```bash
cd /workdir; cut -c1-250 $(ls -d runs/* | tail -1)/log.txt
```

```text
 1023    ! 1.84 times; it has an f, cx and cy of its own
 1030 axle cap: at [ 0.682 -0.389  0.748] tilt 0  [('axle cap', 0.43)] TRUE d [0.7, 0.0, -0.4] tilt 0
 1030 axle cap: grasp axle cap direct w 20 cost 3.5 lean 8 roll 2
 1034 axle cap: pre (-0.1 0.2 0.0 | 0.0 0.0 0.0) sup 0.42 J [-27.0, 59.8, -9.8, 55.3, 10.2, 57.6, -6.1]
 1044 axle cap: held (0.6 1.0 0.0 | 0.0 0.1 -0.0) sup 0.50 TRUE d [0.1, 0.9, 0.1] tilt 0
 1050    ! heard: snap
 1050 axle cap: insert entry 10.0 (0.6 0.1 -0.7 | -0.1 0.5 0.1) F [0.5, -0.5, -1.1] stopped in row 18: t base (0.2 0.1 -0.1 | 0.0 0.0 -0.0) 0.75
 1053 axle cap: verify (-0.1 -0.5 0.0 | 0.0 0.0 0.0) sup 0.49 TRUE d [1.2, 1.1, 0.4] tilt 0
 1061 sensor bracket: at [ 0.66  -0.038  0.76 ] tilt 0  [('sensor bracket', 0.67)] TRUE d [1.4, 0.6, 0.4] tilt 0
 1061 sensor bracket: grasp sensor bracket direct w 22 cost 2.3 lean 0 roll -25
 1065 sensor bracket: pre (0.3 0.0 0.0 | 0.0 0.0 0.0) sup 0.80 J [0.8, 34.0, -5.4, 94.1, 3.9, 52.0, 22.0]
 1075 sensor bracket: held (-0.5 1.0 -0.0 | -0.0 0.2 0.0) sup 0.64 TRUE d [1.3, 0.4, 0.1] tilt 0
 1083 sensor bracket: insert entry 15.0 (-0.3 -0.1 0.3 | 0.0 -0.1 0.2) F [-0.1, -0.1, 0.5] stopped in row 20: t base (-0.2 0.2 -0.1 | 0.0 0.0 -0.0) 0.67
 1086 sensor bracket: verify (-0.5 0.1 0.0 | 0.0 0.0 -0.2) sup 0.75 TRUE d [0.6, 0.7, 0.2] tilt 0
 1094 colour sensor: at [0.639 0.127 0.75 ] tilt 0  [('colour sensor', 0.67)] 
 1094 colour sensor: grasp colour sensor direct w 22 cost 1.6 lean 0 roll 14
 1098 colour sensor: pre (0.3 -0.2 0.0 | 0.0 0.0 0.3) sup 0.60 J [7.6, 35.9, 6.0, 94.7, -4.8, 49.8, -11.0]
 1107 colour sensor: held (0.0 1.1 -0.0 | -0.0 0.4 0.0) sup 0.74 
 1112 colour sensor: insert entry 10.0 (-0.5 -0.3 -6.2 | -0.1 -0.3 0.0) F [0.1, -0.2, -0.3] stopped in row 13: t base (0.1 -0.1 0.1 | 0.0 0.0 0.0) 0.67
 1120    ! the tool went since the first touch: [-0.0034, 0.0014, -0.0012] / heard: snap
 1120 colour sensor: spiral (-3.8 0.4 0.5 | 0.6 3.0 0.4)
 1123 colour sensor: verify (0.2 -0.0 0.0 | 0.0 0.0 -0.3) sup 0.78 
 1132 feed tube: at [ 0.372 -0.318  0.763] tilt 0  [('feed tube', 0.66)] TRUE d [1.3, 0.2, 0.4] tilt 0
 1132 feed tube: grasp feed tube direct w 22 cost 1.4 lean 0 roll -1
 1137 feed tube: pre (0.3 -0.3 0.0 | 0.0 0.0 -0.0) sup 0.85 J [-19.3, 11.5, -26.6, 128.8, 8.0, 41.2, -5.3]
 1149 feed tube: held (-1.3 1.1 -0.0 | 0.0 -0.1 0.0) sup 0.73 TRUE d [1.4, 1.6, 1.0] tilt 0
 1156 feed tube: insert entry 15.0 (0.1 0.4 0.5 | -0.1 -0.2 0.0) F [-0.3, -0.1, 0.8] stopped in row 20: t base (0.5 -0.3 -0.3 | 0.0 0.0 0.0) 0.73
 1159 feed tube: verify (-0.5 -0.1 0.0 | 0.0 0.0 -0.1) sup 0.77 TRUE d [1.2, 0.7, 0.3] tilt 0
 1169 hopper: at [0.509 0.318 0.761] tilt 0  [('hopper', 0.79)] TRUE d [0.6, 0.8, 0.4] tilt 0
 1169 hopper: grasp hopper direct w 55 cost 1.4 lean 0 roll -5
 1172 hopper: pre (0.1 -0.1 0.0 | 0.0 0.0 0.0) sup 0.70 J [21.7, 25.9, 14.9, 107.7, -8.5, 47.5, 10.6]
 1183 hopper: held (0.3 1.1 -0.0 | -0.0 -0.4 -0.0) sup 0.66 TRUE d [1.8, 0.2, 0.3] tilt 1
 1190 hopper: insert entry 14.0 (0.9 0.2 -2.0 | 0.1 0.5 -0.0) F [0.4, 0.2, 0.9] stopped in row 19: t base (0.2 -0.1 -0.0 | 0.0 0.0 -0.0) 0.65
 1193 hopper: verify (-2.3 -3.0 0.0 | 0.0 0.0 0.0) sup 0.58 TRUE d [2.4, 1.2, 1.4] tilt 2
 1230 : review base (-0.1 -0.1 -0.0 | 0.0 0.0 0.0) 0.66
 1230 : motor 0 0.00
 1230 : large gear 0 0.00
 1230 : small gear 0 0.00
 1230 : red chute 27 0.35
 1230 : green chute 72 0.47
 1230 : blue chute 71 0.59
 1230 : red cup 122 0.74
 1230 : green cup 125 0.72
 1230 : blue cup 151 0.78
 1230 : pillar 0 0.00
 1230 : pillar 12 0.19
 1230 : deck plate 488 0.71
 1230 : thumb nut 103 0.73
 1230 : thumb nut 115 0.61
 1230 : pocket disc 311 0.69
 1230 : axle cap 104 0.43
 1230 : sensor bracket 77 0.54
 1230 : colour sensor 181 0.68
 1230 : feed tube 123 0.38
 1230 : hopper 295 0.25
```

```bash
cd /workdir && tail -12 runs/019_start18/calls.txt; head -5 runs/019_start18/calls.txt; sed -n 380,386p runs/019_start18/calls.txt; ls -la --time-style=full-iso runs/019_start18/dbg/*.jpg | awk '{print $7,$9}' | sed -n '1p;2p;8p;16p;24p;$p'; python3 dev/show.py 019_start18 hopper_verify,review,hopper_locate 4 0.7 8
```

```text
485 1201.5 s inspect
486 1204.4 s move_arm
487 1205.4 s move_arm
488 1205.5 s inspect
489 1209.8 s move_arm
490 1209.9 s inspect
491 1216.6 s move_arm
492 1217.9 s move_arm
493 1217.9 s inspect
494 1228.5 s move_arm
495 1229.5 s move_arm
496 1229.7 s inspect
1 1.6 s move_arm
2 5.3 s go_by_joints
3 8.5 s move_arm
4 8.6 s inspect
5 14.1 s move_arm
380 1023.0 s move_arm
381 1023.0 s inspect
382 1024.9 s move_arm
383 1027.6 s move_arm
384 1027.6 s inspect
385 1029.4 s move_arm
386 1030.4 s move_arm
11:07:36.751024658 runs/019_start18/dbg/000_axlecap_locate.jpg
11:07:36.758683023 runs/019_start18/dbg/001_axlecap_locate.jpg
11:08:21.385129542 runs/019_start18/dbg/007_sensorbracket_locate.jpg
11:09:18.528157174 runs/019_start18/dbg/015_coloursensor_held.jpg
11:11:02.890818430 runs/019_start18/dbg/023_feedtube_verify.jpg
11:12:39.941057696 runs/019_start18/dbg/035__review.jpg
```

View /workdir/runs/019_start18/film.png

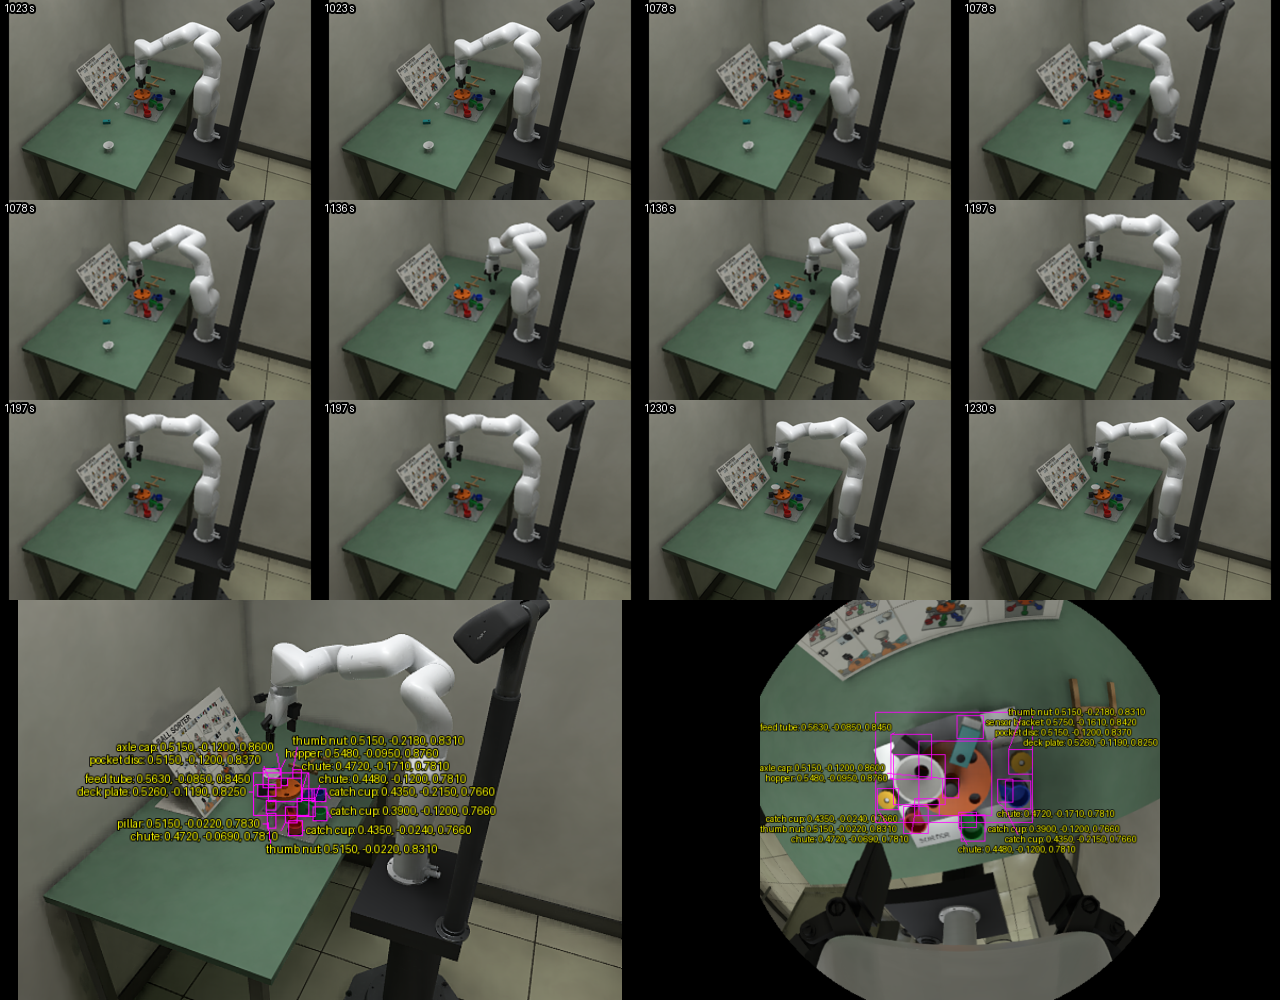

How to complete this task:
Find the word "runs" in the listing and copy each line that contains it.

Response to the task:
cd /workdir; cut -c1-250 $(ls -d runs/* | tail -1)/log.txt
cd /workdir && tail -12 runs/019_start18/calls.txt; head -5 runs/019_start18/calls.txt; sed -n 380,386p runs/019_start18/calls.txt; ls -la --time-style=full-iso runs/019_start18/dbg/*.jpg | awk '{print $7,$9}' | sed -n '1p;2p;8p;16p;24p;$p'; python3 dev/show.py 019_start18 hopper_verify,review,hopper_locate 4 0.7 8
11:07:36.751024658 runs/019_start18/dbg/000_axlecap_locate.jpg
11:07:36.758683023 runs/019_start18/dbg/001_axlecap_locate.jpg
11:08:21.385129542 runs/019_start18/dbg/007_sensorbracket_locate.jpg
11:09:18.528157174 runs/019_start18/dbg/015_coloursensor_held.jpg
11:11:02.890818430 runs/019_start18/dbg/023_feedtube_verify.jpg
11:12:39.941057696 runs/019_start18/dbg/035__review.jpg
View /workdir/runs/019_start18/film.png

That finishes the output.